Nel ring della politica il Pd si muove come un pugile tramortito che rimbalza da una corda all'altra mulinando pugni a vuoto dinanzi a un avversario che lo osserva senza alzare un dito. Non è cavalleria sportiva: il match è già finito con le elezioni dello scorso settembre. A oltre quattro mesi dal ko incassato dal segretario dimissionario Letta, i dem si sono avvitati in sterili bizantinismi per definire le primarie del 26 febbraio. Un ginepraio di norme e interpretazioni viste con sgomento dentro lo stesso partito come segno dell'«impazzimento» di una classe dirigente allo sbando. Incredula di aver perso il potere dinanzi al verdetto popolare e taciturna sullo scandalo Qatargate, tutto interno alla sinistra di esportazione a Bruxelles. Se il Pd boccheggia, il resto dell'opposizione non se la passa benissimo. Il Movimento 5 Stelle si è ritagliato il primato virtuale nella minoranza promettendo sussidi e mance anche a livello regionale. Il Terzo Polo di Calenda non riesce a monopolizzare il fronte antigovernativo mentre Renzi, impegnato a pareggiare i conti con i pm che l'hanno braccato, si tiene pronto per il prossimo giro elettorale. Ci provano tutti, ma non ci riescono, diventando alla fine i migliori alleati degli avversari da abbattere. Un'opposizione feroce a parole e nel cavalcare paure retrò come il fascismo e le gabbie salariali, ma incapace nei fatti di dare del filo da torcere a Palazzo Chigi.
Si sono accontentati di trascorrere i 101 giorni del governo Meloni alla ricerca spasmodica di segnali di logoramento dell'esecutivo del centrodestra.

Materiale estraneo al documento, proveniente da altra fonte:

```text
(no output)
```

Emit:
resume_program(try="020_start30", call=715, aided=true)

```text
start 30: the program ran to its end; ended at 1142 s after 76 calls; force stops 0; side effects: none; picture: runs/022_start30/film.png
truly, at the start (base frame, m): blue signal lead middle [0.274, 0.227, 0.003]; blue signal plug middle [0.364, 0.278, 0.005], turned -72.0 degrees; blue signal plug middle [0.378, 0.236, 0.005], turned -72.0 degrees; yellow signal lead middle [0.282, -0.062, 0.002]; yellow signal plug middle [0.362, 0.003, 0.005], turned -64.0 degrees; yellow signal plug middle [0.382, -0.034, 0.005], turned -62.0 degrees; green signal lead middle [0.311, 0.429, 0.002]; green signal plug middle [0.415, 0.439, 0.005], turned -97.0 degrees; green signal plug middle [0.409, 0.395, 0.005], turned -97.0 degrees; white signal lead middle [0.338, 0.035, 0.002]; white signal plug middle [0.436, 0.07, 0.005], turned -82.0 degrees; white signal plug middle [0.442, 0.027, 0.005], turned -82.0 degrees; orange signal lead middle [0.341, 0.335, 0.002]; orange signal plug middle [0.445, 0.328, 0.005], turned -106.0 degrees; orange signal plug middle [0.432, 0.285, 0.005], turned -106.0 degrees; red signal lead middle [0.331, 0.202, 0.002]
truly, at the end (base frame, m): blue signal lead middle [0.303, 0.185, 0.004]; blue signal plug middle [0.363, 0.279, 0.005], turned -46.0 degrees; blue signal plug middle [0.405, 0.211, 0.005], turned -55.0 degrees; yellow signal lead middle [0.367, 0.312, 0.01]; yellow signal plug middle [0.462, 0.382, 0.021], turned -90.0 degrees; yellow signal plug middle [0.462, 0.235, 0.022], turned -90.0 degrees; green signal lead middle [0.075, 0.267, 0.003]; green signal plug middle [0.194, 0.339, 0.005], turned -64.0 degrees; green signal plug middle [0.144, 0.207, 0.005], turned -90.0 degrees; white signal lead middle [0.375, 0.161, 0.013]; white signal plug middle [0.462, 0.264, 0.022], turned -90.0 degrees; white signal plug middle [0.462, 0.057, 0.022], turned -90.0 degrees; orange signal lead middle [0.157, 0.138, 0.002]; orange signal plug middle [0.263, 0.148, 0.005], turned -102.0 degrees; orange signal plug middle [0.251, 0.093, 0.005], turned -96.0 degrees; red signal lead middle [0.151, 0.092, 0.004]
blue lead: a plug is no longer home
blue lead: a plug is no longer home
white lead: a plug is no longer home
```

Il Pd, più di tutte le altre forze di centrosinistra, aveva cullato il sogno di un'implosione dell'esecutivo con ritorno quasi immediato alle urne, vagheggiando una convivenza impossibile tra Fratelli d'Italia, Lega e Forza Italia. Ad ascoltare toni trafelati e voci rotte dall'emozione, la Meloni sarebbe dovuta cadere in continuazione: dalla disputa sulle accise sui carburanti, ai distinguo garantisti sulla giustizia alla fisiologica stanchezza verso la guerra infinita sul fronte ucraino. Anche sulla questione Ong, è bastato respingere qualche ardito emendamento leghista di bandiera per intravedere il distacco definitivo del Carroccio. Senza contare quei retroscena su Fratelli d'Italia dove il mal di pancia di un colonnello o la temeraria proposta di legge contro gli atti osceni sarebbero la spia di un partito sull'orlo della deflagrazione. Riconosciuto che Giorgia Meloni abbia avuto momenti di difficoltà, questo non è avvenuto di sicuro per mano dei suoi avversari politici.
Non resta che assistere al fenomeno di un'auto-opposizione interna alla stessa maggioranza che, blindata dal punto di vista numerico, può consentire alle proprie anime di distinguersi sui temi identitari senza perdere di vista l'obiettivo finale di guidare il Paese. Questa non è una novità assoluta per l'Italia dove decine di esecutivi, nella Prima Repubblica, si facevano e disfacevano al riparo di una Dc che si riassestava ogni giorno pur rimanendo ospite fisso di Palazzo Chigi. Altri tempi però.
Nonostante lo sbandierato imprinting democratico, la sinistra ha sempre riconosciuto a fatica la legittimità degli altrui governi. Ma quando un'opposizione in crisi nera non lascia il segno su nulla, è meglio una maggioranza che discute rispetto a una compagine bulgara che sa solo alzare la mano in aula.